持って帰りたくなる「箸」を世界に

Bo Project. 代表取締役 香川 直信さん

Interview

2020.09.03

商品の企画開発を手掛けるBo Project.(ボープロジェクト)(高松市)は、代表取締役の香川直信さん(49)が2006年に立ち上げた。ニーズに応じた商品づくりを進めていくうちにたどり着いたのが、箸とスプーンなどのカトラリーだった。
顧客は東京都内の料理店や全国のホテル、結婚式場。天然木で作った箸を箱に入れて提供する。箸には店名やブランド名の焼き印、箱には箔押しで高級感が漂う。黒檀で作ったカトラリーは、政府や宮内庁の行事でも使われる。
高級料理店やホテルからオーダーを受けて箸を作る

高級料理店やホテルからオーダーを受けて箸を作る

旧綾歌町出身の香川さんは高校卒業後、福岡県の大学に進学。商売に興味があり、在学中に同級生とワンコインバーを始めると、当時は珍しさもあり人気店になったという。外国人客が多く、海外への興味も沸いた。大学卒業後、1年間オーストラリアに留学。帰国後は建設会社や総合商社で営業職として働いた。
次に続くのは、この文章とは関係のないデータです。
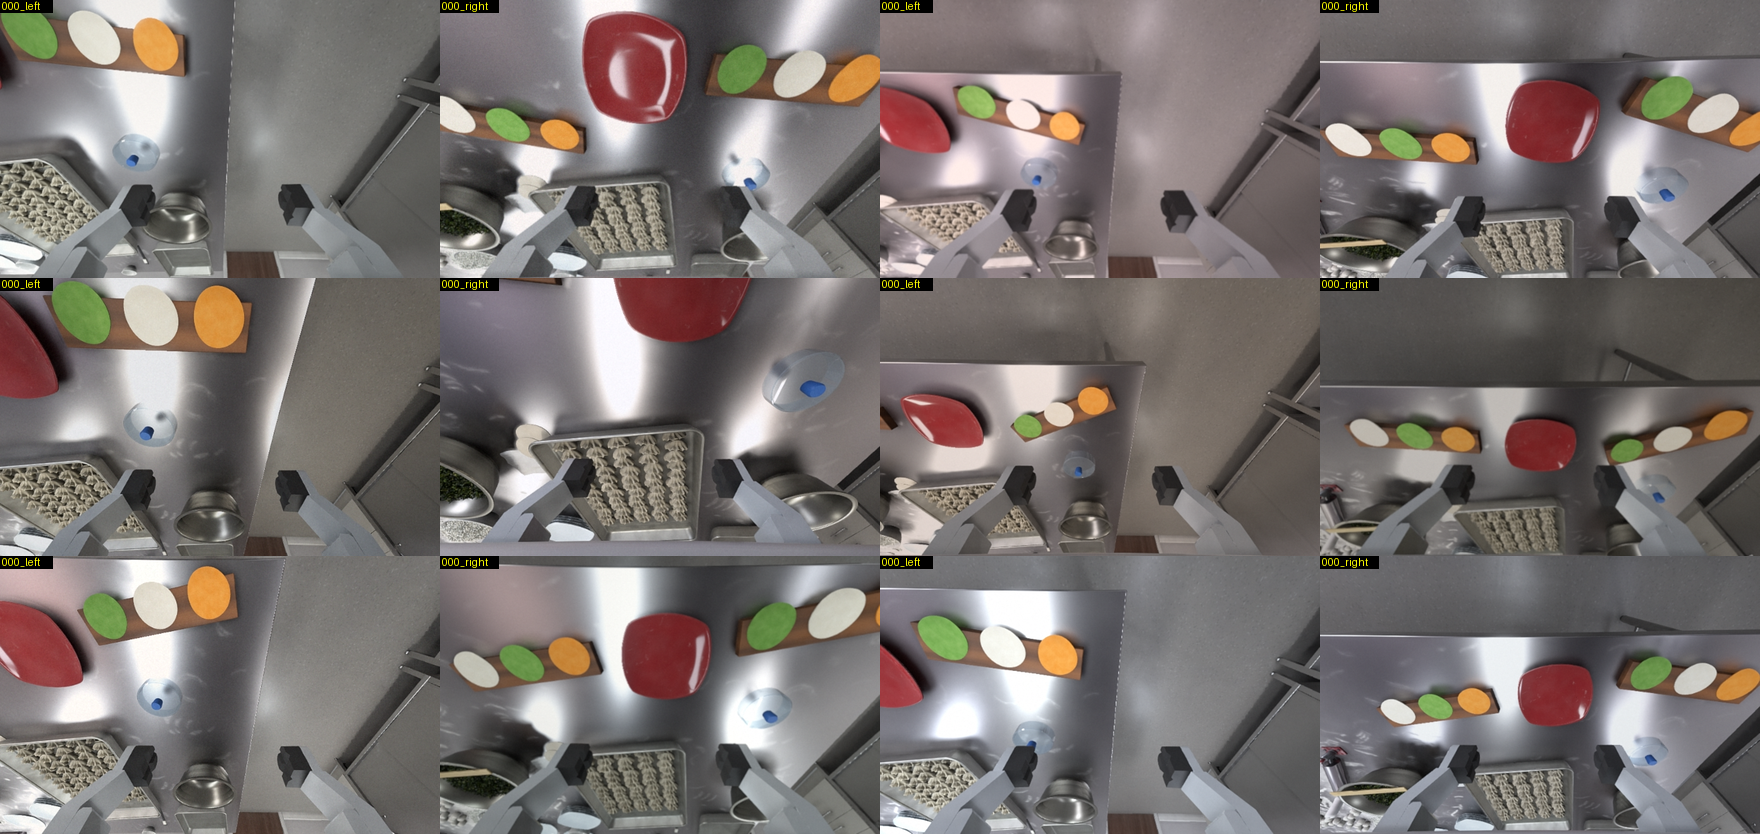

「ずっと会社員でいるのは違う」と感じ、本を読んだり起業塾に通ったりして、自分は何がしたいのか、世の中にまだないサービスは何か、1年半ほど悩んだ。考えた結果「自分が何かをするのではなく、何かをしたい人をサポートするほうが向いている」という答えが出た。

35歳で起業し、アメニティーなどの備品をホテルに販売する仕事を始めた。オーダーを受けて、顧客ごとにオリジナのものを作る中で「その場で使えて家に持ち帰れるものが欲しい」という要望があった。「箸は使う人を選ばないし、いくらもらっても困らない。その日の食事や経験など、思い出と一緒に持って帰れます」。持ち運びやすいよう箱入りにした。箸の素材はサクラやヒノキ、スギ、ケヤキなどの天然木。三角・四角・五角形など形や長さを選べる。無地や漆塗りなど仕上げも様々だ。一般的な業務用の割り箸は1膳数円から数十円程度だが、Bo Project.の箸は平均500円前後。サクラは「門出」、材質が硬い木は「絆」といったストーリーを持たせると、当初は結婚式の引き出物として人気が出た。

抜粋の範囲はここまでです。